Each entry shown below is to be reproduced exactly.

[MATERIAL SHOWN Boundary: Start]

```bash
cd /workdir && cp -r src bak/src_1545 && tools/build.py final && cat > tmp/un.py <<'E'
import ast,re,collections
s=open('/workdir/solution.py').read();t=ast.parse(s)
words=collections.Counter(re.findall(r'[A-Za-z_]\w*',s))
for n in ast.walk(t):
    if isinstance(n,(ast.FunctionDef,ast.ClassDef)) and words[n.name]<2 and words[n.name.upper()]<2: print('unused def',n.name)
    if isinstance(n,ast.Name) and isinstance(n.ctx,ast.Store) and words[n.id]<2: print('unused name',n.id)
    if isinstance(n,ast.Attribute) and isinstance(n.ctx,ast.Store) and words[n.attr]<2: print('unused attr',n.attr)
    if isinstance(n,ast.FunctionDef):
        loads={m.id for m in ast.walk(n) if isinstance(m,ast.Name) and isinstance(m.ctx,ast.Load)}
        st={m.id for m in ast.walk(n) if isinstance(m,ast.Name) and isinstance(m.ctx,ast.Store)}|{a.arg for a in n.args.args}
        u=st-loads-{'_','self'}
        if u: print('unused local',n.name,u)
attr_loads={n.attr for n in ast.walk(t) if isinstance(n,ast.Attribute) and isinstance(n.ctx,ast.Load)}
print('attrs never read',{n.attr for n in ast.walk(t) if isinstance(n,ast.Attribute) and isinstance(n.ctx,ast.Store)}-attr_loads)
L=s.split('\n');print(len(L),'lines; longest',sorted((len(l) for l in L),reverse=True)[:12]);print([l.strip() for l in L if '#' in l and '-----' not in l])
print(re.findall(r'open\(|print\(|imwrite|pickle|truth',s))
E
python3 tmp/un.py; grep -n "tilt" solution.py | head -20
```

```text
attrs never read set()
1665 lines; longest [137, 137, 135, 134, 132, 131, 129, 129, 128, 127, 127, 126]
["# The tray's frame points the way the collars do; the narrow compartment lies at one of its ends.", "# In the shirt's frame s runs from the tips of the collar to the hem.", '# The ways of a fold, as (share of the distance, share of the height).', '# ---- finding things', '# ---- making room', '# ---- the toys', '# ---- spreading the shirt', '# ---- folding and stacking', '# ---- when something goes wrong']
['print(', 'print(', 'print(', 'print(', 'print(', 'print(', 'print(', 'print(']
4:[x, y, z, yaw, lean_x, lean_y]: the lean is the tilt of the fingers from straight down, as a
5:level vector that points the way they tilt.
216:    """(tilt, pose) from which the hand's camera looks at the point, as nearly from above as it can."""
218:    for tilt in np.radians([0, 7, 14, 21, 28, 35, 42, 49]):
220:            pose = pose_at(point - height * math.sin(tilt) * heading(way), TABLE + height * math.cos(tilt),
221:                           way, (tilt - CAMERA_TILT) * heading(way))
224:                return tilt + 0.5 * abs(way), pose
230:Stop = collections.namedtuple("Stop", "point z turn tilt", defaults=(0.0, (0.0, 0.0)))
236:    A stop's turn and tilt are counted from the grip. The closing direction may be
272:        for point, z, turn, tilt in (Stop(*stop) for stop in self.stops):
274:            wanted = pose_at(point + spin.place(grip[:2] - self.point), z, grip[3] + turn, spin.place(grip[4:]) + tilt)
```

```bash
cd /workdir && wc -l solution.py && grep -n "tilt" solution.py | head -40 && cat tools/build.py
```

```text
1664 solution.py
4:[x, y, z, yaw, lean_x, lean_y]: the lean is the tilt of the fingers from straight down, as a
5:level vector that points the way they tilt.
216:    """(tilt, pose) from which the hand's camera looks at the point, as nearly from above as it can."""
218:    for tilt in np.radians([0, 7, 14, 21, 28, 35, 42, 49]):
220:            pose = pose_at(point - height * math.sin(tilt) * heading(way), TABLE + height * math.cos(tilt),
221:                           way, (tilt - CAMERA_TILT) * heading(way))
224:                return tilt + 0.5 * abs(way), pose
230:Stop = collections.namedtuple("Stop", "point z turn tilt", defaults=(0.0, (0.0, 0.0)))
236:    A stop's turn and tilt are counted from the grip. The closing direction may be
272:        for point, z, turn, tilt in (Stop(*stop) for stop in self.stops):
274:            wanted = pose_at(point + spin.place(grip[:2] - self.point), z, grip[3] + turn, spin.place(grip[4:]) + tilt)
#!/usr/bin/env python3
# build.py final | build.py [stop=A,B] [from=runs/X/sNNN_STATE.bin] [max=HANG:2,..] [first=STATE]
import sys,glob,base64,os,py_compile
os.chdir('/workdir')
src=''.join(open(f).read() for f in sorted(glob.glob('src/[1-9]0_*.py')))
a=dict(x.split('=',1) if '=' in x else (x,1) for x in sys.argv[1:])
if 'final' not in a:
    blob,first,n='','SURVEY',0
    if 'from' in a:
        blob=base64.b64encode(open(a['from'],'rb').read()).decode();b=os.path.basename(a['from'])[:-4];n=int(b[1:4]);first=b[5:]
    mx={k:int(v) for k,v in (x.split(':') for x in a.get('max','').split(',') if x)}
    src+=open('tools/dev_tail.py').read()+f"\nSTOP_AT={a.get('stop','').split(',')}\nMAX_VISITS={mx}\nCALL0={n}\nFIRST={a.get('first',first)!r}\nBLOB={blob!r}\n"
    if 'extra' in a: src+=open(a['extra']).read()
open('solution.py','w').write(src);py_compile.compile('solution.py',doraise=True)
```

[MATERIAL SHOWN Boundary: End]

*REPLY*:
```bash
cd /workdir && cp -r src bak/src_1545 && tools/build.py final && cat > tmp/un.py <<'E'
import ast,re,collections
s=open('/workdir/solution.py').read();t=ast.parse(s)
words=collections.Counter(re.findall(r'[A-Za-z_]\w*',s))
for n in ast.walk(t):
    if isinstance(n,(ast.FunctionDef,ast.ClassDef)) and words[n.name]<2 and words[n.name.upper()]<2: print('unused def',n.name)
    if isinstance(n,ast.Name) and isinstance(n.ctx,ast.Store) and words[n.id]<2: print('unused name',n.id)
    if isinstance(n,ast.Attribute) and isinstance(n.ctx,ast.Store) and words[n.attr]<2: print('unused attr',n.attr)
    if isinstance(n,ast.FunctionDef):
        loads={m.id for m in ast.walk(n) if isinstance(m,ast.Name) and isinstance(m.ctx,ast.Load)}
        st={m.id for m in ast.walk(n) if isinstance(m,ast.Name) and isinstance(m.ctx,ast.Store)}|{a.arg for a in n.args.args}
        u=st-loads-{'_','self'}
        if u: print('unused local',n.name,u)
attr_loads={n.attr for n in ast.walk(t) if isinstance(n,ast.Attribute) and isinstance(n.ctx,ast.Load)}
print('attrs never read',{n.attr for n in ast.walk(t) if isinstance(n,ast.Attribute) and isinstance(n.ctx,ast.Store)}-attr_loads)
L=s.split('\n');print(len(L),'lines; longest',sorted((len(l) for l in L),reverse=True)[:12]);print([l.strip() for l in L if '#' in l and '-----' not in l])
print(re.findall(r'open\(|print\(|imwrite|pickle|truth',s))
E
python3 tmp/un.py; grep -n "tilt" solution.py | head -20
```

```text
attrs never read set()
1665 lines; longest [137, 137, 135, 134, 132, 131, 129, 129, 128, 127, 127, 126]
["# The tray's frame points the way the collars do; the narrow compartment lies at one of its ends.", "# In the shirt's frame s runs from the tips of the collar to the hem.", '# The ways of a fold, as (share of the distance, share of the height).', '# ---- finding things', '# ---- making room', '# ---- the toys', '# ---- spreading the shirt', '# ---- folding and stacking', '# ---- when something goes wrong']
['print(', 'print(', 'print(', 'print(', 'print(', 'print(', 'print(', 'print(']
4:[x, y, z, yaw, lean_x, lean_y]: the lean is the tilt of the fingers from straight down, as a
5:level vector that points the way they tilt.
216:    """(tilt, pose) from which the hand's camera looks at the point, as nearly from above as it can."""
218:    for tilt in np.radians([0, 7, 14, 21, 28, 35, 42, 49]):
220:            pose = pose_at(point - height * math.sin(tilt) * heading(way), TABLE + height * math.cos(tilt),
221:                           way, (tilt - CAMERA_TILT) * heading(way))
224:                return tilt + 0.5 * abs(way), pose
230:Stop = collections.namedtuple("Stop", "point z turn tilt", defaults=(0.0, (0.0, 0.0)))
236:    A stop's turn and tilt are counted from the grip. The closing direction may be
272:        for point, z, turn, tilt in (Stop(*stop) for stop in self.stops):
274:            wanted = pose_at(point + spin.place(grip[:2] - self.point), z, grip[3] + turn, spin.place(grip[4:]) + tilt)
```

```bash
cd /workdir && wc -l solution.py && grep -n "tilt" solution.py | head -40 && cat tools/build.py
```

```text
1664 solution.py
4:[x, y, z, yaw, lean_x, lean_y]: the lean is the tilt of the fingers from straight down, as a
5:level vector that points the way they tilt.
216:    """(tilt, pose) from which the hand's camera looks at the point, as nearly from above as it can."""
218:    for tilt in np.radians([0, 7, 14, 21, 28, 35, 42, 49]):
220:            pose = pose_at(point - height * math.sin(tilt) * heading(way), TABLE + height * math.cos(tilt),
221:                           way, (tilt - CAMERA_TILT) * heading(way))
224:                return tilt + 0.5 * abs(way), pose
230:Stop = collections.namedtuple("Stop", "point z turn tilt", defaults=(0.0, (0.0, 0.0)))
236:    A stop's turn and tilt are counted from the grip. The closing direction may be
272:        for point, z, turn, tilt in (Stop(*stop) for stop in self.stops):
274:            wanted = pose_at(point + spin.place(grip[:2] - self.point), z, grip[3] + turn, spin.place(grip[4:]) + tilt)
#!/usr/bin/env python3
# build.py final | build.py [stop=A,B] [from=runs/X/sNNN_STATE.bin] [max=HANG:2,..] [first=STATE]
import sys,glob,base64,os,py_compile
os.chdir('/workdir')
src=''.join(open(f).read() for f in sorted(glob.glob('src/[1-9]0_*.py')))
a=dict(x.split('=',1) if '=' in x else (x,1) for x in sys.argv[1:])
if 'final' not in a:
    blob,first,n='','SURVEY',0
    if 'from' in a:
        blob=base64.b64encode(open(a['from'],'rb').read()).decode();b=os.path.basename(a['from'])[:-4];n=int(b[1:4]);first=b[5:]
    mx={k:int(v) for k,v in (x.split(':') for x in a.get('max','').split(',') if x)}
    src+=open('tools/dev_tail.py').read()+f"\nSTOP_AT={a.get('stop','').split(',')}\nMAX_VISITS={mx}\nCALL0={n}\nFIRST={a.get('first',first)!r}\nBLOB={blob!r}\n"
    if 'extra' in a: src+=open(a['extra']).read()
open('solution.py','w').write(src);py_compile.compile('solution.py',doraise=True)
```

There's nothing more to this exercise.